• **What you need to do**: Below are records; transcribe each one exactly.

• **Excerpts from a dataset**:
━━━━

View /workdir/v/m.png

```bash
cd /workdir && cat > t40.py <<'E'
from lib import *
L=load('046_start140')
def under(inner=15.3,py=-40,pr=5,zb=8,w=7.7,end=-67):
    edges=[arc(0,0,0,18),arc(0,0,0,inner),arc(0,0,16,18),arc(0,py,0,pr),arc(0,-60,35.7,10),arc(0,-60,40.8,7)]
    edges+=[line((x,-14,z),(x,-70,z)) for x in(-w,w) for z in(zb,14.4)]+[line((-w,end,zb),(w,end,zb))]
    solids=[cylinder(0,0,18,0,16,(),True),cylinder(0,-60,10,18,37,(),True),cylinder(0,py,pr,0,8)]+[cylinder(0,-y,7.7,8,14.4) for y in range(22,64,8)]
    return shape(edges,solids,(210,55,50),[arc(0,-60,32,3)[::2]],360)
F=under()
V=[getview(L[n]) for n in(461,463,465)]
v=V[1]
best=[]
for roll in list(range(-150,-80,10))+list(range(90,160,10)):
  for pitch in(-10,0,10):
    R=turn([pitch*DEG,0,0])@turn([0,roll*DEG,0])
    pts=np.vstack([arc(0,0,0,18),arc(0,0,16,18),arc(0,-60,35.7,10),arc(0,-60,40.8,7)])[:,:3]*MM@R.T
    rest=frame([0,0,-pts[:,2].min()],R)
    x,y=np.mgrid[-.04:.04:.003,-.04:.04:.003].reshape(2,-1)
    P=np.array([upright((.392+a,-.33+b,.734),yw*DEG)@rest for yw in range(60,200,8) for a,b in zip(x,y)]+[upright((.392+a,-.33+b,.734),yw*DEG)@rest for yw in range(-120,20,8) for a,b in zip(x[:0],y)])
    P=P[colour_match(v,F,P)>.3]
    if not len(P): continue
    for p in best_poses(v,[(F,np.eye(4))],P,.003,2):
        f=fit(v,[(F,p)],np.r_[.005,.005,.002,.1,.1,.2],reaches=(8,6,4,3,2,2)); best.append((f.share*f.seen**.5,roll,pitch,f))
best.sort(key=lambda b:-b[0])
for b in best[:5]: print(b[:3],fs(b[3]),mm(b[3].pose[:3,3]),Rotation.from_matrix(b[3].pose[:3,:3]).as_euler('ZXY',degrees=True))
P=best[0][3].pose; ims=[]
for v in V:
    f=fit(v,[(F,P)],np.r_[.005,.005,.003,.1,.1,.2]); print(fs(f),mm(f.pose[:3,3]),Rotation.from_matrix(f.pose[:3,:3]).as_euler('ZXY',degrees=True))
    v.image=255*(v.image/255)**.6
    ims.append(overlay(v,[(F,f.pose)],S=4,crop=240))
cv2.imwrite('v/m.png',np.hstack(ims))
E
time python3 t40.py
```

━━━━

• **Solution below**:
View /workdir/v/m.png

```bash
cd /workdir && cat > t40.py <<'E'
from lib import *
L=load('046_start140')
def under(inner=15.3,py=-40,pr=5,zb=8,w=7.7,end=-67):
    edges=[arc(0,0,0,18),arc(0,0,0,inner),arc(0,0,16,18),arc(0,py,0,pr),arc(0,-60,35.7,10),arc(0,-60,40.8,7)]
    edges+=[line((x,-14,z),(x,-70,z)) for x in(-w,w) for z in(zb,14.4)]+[line((-w,end,zb),(w,end,zb))]
    solids=[cylinder(0,0,18,0,16,(),True),cylinder(0,-60,10,18,37,(),True),cylinder(0,py,pr,0,8)]+[cylinder(0,-y,7.7,8,14.4) for y in range(22,64,8)]
    return shape(edges,solids,(210,55,50),[arc(0,-60,32,3)[::2]],360)
F=under()
V=[getview(L[n]) for n in(461,463,465)]
v=V[1]
best=[]
for roll in list(range(-150,-80,10))+list(range(90,160,10)):
  for pitch in(-10,0,10):
    R=turn([pitch*DEG,0,0])@turn([0,roll*DEG,0])
    pts=np.vstack([arc(0,0,0,18),arc(0,0,16,18),arc(0,-60,35.7,10),arc(0,-60,40.8,7)])[:,:3]*MM@R.T
    rest=frame([0,0,-pts[:,2].min()],R)
    x,y=np.mgrid[-.04:.04:.003,-.04:.04:.003].reshape(2,-1)
    P=np.array([upright((.392+a,-.33+b,.734),yw*DEG)@rest for yw in range(60,200,8) for a,b in zip(x,y)]+[upright((.392+a,-.33+b,.734),yw*DEG)@rest for yw in range(-120,20,8) for a,b in zip(x[:0],y)])
    P=P[colour_match(v,F,P)>.3]
    if not len(P): continue
    for p in best_poses(v,[(F,np.eye(4))],P,.003,2):
        f=fit(v,[(F,p)],np.r_[.005,.005,.002,.1,.1,.2],reaches=(8,6,4,3,2,2)); best.append((f.share*f.seen**.5,roll,pitch,f))
best.sort(key=lambda b:-b[0])
for b in best[:5]: print(b[:3],fs(b[3]),mm(b[3].pose[:3,3]),Rotation.from_matrix(b[3].pose[:3,:3]).as_euler('ZXY',degrees=True))
P=best[0][3].pose; ims=[]
for v in V:
    f=fit(v,[(F,P)],np.r_[.005,.005,.003,.1,.1,.2]); print(fs(f),mm(f.pose[:3,3]),Rotation.from_matrix(f.pose[:3,:3]).as_euler('ZXY',degrees=True))
    v.image=255*(v.image/255)**.6
    ims.append(overlay(v,[(F,f.pose)],S=4,crop=240))
cv2.imwrite('v/m.png',np.hstack(ims))
E
time python3 t40.py
```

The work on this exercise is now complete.